リングにあがった人類学者、樫永真佐夫さんの連載です。「はじまり」と「つながり」をキーワードに、ベトナム〜ラオス回想紀行!(隔週の火曜日19時更新予定)

旅のルート(日記部分はルアンアナムターの黒タイの手すき紙) ©Masao Kashinaga

11月22日(金)22:40〜 ハノイ
 ハノイ・ノイバイ空港に一時ごろには着陸していたが、いつものことながら入国審査に異様に時間がかかった。手荷物受取所でS氏と落ち合い外に出たころには三時だった。空港からニャッタン橋を渡るまではスムーズに進んだが、旧市街は渋滞していてホテルに着いたのは四時すぎ。
 チェックインして一休みし、夕方六時にホテルを出て日本食屋「紀伊」で小松さんと会い九時半までしゃべってホテルに戻った。引き続きラウンジで三十分ほど話して解散。 

はじめて降り立った日のハノイ・ノイバイ空港。
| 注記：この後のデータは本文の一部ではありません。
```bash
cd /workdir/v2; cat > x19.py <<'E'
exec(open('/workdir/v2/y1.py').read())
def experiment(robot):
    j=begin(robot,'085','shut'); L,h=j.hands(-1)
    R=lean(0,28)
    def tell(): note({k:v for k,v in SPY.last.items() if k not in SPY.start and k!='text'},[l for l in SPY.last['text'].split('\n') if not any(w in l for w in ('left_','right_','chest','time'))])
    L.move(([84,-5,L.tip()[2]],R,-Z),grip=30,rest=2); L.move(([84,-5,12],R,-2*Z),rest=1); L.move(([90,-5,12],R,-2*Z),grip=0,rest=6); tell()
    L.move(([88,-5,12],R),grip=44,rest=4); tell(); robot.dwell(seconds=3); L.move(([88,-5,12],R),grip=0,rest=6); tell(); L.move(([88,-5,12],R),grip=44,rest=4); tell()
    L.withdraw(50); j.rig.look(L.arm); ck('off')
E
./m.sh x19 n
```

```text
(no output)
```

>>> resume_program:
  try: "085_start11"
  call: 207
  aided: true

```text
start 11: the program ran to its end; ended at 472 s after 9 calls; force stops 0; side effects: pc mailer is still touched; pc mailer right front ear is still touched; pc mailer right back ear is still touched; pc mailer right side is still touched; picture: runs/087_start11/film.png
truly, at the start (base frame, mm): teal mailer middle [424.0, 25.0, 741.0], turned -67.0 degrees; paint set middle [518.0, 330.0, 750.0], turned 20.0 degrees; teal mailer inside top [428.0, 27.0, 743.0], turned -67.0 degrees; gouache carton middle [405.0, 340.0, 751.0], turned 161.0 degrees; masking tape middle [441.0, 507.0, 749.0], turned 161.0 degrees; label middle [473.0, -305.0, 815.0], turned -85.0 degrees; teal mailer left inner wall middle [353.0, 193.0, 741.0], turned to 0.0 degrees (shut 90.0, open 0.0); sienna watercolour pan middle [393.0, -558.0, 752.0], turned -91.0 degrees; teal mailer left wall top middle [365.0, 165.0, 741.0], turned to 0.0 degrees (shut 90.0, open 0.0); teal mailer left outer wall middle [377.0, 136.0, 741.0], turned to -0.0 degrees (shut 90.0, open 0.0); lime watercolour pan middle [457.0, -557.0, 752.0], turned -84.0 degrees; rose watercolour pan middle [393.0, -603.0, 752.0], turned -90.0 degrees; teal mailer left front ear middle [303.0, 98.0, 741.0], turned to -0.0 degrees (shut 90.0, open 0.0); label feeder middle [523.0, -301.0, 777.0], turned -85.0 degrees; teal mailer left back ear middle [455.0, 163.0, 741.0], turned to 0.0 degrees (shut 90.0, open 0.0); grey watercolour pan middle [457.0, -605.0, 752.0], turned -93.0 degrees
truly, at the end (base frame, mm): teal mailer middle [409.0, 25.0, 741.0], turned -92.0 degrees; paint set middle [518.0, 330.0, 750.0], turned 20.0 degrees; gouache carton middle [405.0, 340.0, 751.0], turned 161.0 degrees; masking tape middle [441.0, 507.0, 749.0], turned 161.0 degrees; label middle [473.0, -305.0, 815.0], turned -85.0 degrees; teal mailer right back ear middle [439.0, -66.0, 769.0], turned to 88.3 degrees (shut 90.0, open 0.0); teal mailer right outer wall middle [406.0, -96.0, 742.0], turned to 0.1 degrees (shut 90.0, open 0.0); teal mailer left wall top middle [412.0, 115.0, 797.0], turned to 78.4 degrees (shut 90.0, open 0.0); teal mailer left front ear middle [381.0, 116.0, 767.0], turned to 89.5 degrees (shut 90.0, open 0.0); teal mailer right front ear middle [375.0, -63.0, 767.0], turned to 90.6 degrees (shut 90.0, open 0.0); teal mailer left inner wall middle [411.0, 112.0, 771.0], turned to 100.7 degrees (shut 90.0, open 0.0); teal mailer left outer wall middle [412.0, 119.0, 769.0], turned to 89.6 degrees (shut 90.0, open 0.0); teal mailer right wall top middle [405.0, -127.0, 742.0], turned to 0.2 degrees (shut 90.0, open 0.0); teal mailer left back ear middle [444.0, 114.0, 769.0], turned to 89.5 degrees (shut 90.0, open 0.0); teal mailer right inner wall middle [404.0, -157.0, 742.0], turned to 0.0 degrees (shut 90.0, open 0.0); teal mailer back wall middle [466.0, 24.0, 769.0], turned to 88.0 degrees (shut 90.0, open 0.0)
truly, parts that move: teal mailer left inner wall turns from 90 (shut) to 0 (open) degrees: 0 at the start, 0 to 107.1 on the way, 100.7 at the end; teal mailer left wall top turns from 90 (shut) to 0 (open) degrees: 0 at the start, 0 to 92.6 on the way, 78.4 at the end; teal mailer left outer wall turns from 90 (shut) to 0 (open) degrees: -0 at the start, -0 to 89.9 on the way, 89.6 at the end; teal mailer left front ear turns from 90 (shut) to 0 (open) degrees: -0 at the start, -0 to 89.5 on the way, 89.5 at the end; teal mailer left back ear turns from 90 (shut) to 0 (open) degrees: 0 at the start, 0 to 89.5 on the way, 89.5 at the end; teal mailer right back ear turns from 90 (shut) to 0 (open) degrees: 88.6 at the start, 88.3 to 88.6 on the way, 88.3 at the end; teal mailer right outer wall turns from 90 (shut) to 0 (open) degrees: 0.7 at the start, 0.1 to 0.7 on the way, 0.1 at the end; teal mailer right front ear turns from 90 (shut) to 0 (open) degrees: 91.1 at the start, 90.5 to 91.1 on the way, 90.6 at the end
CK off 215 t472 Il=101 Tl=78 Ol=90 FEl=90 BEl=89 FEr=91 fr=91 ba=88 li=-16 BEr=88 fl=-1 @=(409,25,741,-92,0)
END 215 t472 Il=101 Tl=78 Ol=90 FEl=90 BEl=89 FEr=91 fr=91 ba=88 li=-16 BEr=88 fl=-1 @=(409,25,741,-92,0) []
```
神戸市バスが2台(1994年8月)

 アメリカとの戦争も、市場経済化前の貧窮も、ベトナムにとってもはや過去の話だ。各国の工場用地に猛烈な勢いで沃野が浸食されていく紅河デルタのさまを、着陸間近の窓から目の当たりにしてそう思った。
 ハノイ、ノイバイ国際空港の国際線ターミナルは新しく2015年に竣工した。だが利便性に富んでいるはずのこの超近代的な大ターミナルに、いとも簡単に吸い込まれた旅客がすんなり外に吐き出されはしない。建物や機械などのハード面に、効率よくそれを動かす人や技術というソフト面が伴わない。それでこそベトナム。やたらに時間がかかった。
 長い廊下の先にある入国審査カウンター前にたどり着くと、ただの人だかりに近い長蛇の列。しかも不運にも並んだ列がハズレだった。
 半分は嫌がらせだろう、カウンターの係官の動作がやけにノロい。おまけに権威を見せつけるためだけの睥睨を、動作のあいだにいちいちさしはさむ。「まだ生き残っていたのか」と、冷戦期の遺習との久々の邂逅に苦笑した。
 わたしは初めてノイバイ空港に降り立った1994年夏の日のことを思い出した。
 タラップを下りると、神戸生まれのわたしには馴染みある神戸市バスがやってきた。行き先は神戸市内の終点ターミナルを表示している。だが、神戸市バスで連れて行かれた先は、大きくない役所っぽいビル。その上には広い空に向かって管制塔が力いっぱいに突きでていた。
 フロアに入ると、部屋に不釣り合いに大きなカウンターデスクがいくつか並んでいた。クーラーもなく暑いさなか、出入国審査官はしかめ面で、やはり睨みをきかせ、大仰かつ緩慢な動作で審査業務をこなしていた。
 手続きが済み、手荷物を受け取ると、外見も内装もボロっちいハノイ行きの小型バスに乗りこんだ。舗装が傷んだ道路の揺れをずっと感じながら、スイギュウが草を食むのどかな田園のなかを、右に曲がり、左に曲がり、戦争中のトーチカの残骸も横目に見、旧市街まで1時間以上走ったのだった。
 今では隔世の感がある。

ベトナム戦争で戦没した「烈士の墓」が北部のいたるところにある(2004年10月)

オー・デー・アーがつくるベトナム

 成田発の便ですでに到着していたS氏とは、手荷物受取場で合流した。わたしたちの旅がはじまった。
 あらかじめ手配しておいた車に乗り込んだのはすでに3時。
 市街地へ向かう高速道路の両側には工場がずっと続いている。トヨタ、キャノン、ホンダなどの工場もその一帯にある。行き交う車やバイクもトヨタ、ホンダ、ニッサン、ヤマハ、カワサキなど日本製だらけ。
 だが、左側通行だし、車よりバイクがとにかく多い。道路の混沌状況も喧噪も日本とはまったくちがう。取り締まり強化のおかげで「ノーヘル」の人はかなり減ったが、どう見ても重量超過の荷を積んだバイクは多いし、3人以上のっている原チャリもいる。
 30分近く走ると、紅河 ソン・ホンの滔々たる流れを眼下に見た。その赤茶けた濁流こそが、悠久のときを超えて雲南の山塊から土砂を削って運び、紅河デルタを穀倉にかえたのだ。はるか上手の空は砂塵に霞んでいる。わたしたちは4本の高い主塔が天を刺す、長さ3700メートルのニャッタン橋のうえにいた。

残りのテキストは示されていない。